When I was eight years old my third grade teacher told my mom she needed to take me to the library so I could check out books to read at home. I was what she called a "slow reader", and she knew this was the best way to build my speed and comprehension. And so, because of that wonderful teacher, my mom began to see my reading as something I needed to do rather than a way to lay around and do nothing.
I have learned I love to read. I love the stories. I love the narrator voice, especially if it is done well. I love the rhythm some authors bring to their writing. The books of my life have brought me to places, introduced me to characters I would never have known. They have taught me great truths and shown me that something does not have to be factual to be true. Books, and the stories I have found in them have opened the world to me, and for that I am thankful.
It is not surprising then, that I have come to see story, my story-your story, as a way to tell our own personal truths. Our stories, as we tell them, might not be strictly factual, but if we speak from our hearts, our stories always tell what is true. I think it is in telling our story, to our journal, to another person, that we allow our stories validation. We allow them to breathe. We gift them with a spaciousness that allows the spirit of God to enter.
I have kept a journal off and on since college, and have them all. The ones from my college years are full of the passion and drama and make me shudder just a bit with embarrassment when I read them. I have journal entries from early on in my single-mother years, journals packed with self doubt and longings. And I have the many journals of the last twelve years or so. The years when my daughters were growing up and out of the house. The journals where my relationship to God was growing into something that breathed life into my days. These journals are testaments to my development. When I read back in them, even the ones from college, I am aware of the many places the Spirt has intervened in my life.

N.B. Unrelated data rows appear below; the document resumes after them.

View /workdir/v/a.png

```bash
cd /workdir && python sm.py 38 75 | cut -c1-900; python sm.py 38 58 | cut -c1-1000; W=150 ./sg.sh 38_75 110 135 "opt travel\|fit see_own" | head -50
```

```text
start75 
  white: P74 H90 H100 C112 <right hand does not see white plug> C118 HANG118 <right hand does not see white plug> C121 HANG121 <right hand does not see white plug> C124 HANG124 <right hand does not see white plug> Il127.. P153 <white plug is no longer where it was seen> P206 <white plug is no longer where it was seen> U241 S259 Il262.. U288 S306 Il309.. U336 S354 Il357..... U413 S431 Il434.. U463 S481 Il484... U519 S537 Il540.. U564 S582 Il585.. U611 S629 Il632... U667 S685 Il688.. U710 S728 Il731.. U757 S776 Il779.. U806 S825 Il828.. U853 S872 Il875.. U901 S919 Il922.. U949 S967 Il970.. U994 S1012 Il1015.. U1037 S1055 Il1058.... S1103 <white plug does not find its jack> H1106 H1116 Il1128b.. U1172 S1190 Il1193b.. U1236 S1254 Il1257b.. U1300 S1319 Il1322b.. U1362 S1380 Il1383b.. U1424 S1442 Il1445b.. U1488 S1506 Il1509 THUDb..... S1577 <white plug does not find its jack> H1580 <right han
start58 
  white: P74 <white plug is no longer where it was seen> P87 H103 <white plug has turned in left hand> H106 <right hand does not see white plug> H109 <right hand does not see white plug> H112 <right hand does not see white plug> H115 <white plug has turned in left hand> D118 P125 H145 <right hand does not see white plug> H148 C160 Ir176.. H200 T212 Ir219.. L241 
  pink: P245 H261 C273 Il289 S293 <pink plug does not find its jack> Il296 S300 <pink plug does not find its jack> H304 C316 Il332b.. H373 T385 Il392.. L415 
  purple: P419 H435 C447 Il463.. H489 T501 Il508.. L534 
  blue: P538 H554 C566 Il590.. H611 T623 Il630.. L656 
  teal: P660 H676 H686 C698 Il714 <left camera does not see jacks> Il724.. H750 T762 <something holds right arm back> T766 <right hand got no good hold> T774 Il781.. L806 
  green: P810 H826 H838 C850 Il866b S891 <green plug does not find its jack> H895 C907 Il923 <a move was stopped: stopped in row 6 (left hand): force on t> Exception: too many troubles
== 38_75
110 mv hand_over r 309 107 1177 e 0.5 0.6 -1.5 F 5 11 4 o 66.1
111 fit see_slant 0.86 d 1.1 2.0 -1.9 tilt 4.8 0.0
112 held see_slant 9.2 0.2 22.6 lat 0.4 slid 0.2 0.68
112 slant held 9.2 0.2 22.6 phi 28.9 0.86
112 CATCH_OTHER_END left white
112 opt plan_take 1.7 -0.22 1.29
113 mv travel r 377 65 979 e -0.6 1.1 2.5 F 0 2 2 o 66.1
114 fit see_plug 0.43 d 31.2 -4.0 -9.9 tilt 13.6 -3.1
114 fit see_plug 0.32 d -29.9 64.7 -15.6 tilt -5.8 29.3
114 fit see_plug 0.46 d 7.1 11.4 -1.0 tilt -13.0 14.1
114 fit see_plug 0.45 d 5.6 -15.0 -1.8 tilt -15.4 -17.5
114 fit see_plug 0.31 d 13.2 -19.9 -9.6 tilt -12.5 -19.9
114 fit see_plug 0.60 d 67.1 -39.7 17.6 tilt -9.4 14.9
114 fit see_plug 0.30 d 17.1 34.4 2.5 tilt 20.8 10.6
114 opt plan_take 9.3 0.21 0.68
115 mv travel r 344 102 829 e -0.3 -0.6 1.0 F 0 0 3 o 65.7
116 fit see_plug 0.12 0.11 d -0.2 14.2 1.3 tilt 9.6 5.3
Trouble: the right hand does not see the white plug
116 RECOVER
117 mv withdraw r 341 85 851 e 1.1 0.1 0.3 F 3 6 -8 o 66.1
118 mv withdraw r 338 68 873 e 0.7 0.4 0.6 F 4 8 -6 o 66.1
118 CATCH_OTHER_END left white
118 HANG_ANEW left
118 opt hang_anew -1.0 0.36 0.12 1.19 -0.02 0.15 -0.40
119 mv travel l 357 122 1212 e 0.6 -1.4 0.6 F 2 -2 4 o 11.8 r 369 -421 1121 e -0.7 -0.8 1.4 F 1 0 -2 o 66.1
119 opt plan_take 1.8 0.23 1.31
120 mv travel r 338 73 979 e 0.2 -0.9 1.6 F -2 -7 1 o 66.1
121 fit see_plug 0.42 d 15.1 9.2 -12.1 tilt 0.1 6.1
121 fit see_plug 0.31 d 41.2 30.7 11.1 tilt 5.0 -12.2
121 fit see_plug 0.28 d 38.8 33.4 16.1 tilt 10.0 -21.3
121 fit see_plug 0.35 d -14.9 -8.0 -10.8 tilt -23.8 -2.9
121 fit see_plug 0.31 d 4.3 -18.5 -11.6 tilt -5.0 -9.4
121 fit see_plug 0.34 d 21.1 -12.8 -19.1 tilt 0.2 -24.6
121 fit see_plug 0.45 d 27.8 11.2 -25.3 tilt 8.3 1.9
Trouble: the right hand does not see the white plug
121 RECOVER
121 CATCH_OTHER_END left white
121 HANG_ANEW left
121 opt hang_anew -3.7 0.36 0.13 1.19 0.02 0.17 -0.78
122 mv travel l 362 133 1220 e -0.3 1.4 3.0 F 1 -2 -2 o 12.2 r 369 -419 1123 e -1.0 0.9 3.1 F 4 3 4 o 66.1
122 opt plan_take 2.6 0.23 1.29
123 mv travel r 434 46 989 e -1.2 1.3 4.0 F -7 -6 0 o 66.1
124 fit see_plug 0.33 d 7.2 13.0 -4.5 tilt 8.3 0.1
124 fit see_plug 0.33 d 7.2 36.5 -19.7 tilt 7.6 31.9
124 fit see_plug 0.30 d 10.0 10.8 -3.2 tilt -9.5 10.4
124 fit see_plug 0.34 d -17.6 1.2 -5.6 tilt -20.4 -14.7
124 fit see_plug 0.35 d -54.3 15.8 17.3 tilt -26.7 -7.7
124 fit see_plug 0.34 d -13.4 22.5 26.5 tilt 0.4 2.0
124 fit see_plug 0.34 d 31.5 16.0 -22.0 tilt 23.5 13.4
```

When I listen to my story, or yours; when I read a Don DeLillo book or a children's classic like Peter Pan; when I read the books of the Bible, I am always looking for the same thing. I am looking for the truth in it. I am looking for that movement of the Spirit that nudges me into seeing what part of these stories is true for me. I am no longer too concerned with what is factual, what can be strictly verified.
This lack of consideration for fact makes some people I know uncomfortable. But I I believe it is in the broken parts of the stories... it is in the stumbles and mistakes... it is in our weakest moment when we are most vulnerable... that we release our spirit to the universe and allow the Spirit of God an entrance into our lives.
It is my hope that this blog will be a place of story. A place where truth slips through the cracks of my life.